What Cascadia does that we do not
Cascadia covers two specialties:
OT penetration testing — the enterprise OT layer. Building Management Systems, DCIM, the IT-to-OT boundary, vendor remote access, and the network and identity infrastructure that surrounds a control system. The buyer is typically a data center director, a plant manager, or a CISO who has inherited OT scope. The methodology is mapped to NIST SP 800-82 Rev. 3 and MITRE ATT&CK for ICS.
ICS penetration testing — the controls layer itself. PLCs, RTUs, SCADA servers, HMI workstations, process historians, and Safety Instrumented Systems (SIS). Protocol-aware tooling for Modbus, DNP3, Profinet, EtherNet/IP, and OPC-UA. The buyer is typically a controls engineer, a process safety lead, or a CISO with audit pressure. The methodology is mapped explicitly to IEC 62443-3-3 and IEC 62443-4-2.
Both specialties operate under the same non-negotiable: zero impact on production. Active exploitation only against vendor-spare lab units, never against production controllers. Passive observation against live segments. Change windows for any test that touches boundary devices. Operations holds a kill switch that halts all testing within 60 seconds.
When to bring Cascadia in
Three situations come up often enough to be worth flagging:
Your client’s scope expands into OT. A client running a SOC 2 program adds a manufacturing facility, a data center, or a critical infrastructure tenant. The auditor wants the OT environment in scope but the client’s usual MSP and pentest vendor do not have OT capability. This is the most common Cascadia engagement: an MSP refers the OT scope to Cascadia, keeps the IT pentest in-house, and presents a unified compliance package to the client.
Your client is a Pacific Northwest data center, manufacturer, or utility. Cascadia is regionally focused on Oregon, Washington, and Idaho — the hyperscale corridor (Hillsboro, Prineville, Boardman, Umatilla, The Dalles, Quincy WA), Pacific Northwest manufacturers (food & beverage, semiconductor, paper & pulp, metals, aerospace), and PNW water and hydropower utilities. On-site engagements anywhere in the region are standard.
Your client’s cyber insurance underwriter or auditor is asking for an ICS-specific pentest. A growing number of underwriters now require an ICS-specific penetration test — not a generic IT pentest with industrial assets in scope — before they will renew or write a policy on a facility with significant OT exposure.
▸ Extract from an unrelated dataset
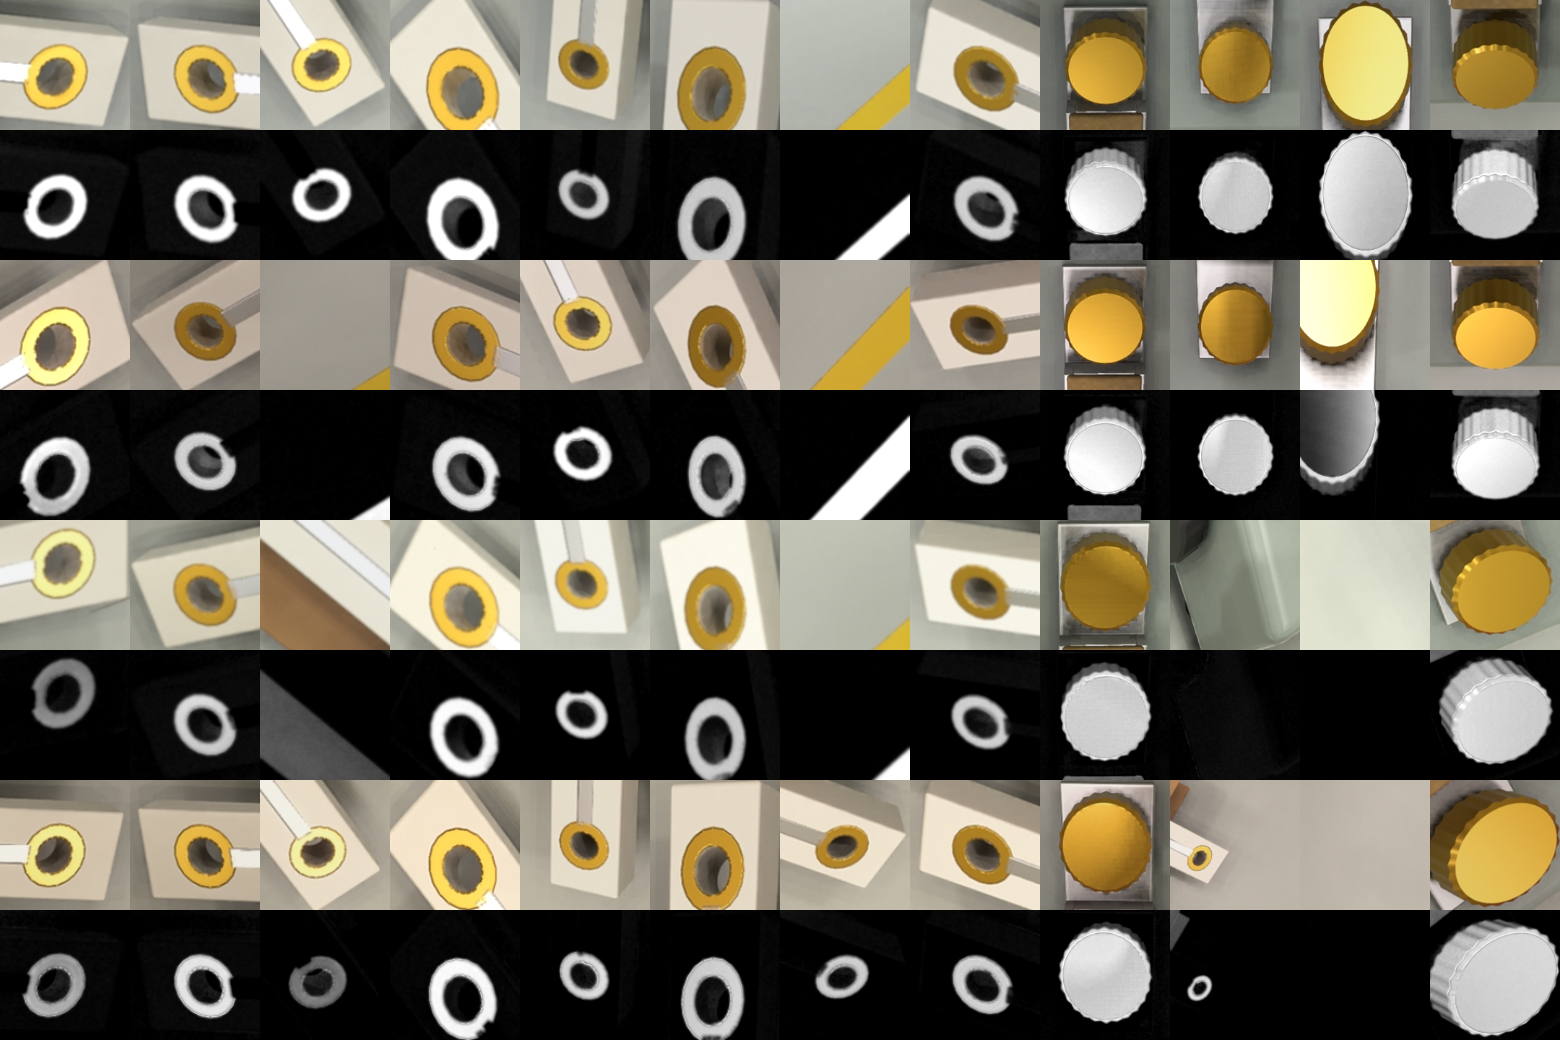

Cascadia’s reports are written specifically to satisfy that requirement, with explicit IEC 62443 control mapping.
How the referral works
For MSP partners: introduce the client by email or a quick three-way call. Cascadia handles scoping directly with the client’s operations team. We protect the MSP relationship — Cascadia is positioned as your specialist sister practice, not a competing vendor.
For direct clients: contact Cascadia at hello@cascadiaots.com or use the briefing form at cascadiaots.com. The first conversation is a 30-minute scoping discussion with the practice team. No sales engineer in the loop — you talk to the people who will actually run the engagement.
What does not change for MSP Pentesting
MSP Pentesting continues as the channel-only IT pentest practice. Same wholesale pricing, same white-label reporting, same partner program. Cascadia is not absorbing or reshuffling any of that. If your client’s scope is IT — external network, internal network, web app, cloud, Wi-Fi, social engineering — you are still working with us directly through the partner program.
If you have a client whose scope is creeping into OT and you want a quick sanity check on whether Cascadia is the right call, send us a note. We will read the scope and tell you honestly whether it is something Cascadia should handle or whether it can stay in the IT pentest envelope.
Welcome to the family, Cascadia. Now go make the Pacific Northwest’s critical infrastructure measurably harder to attack.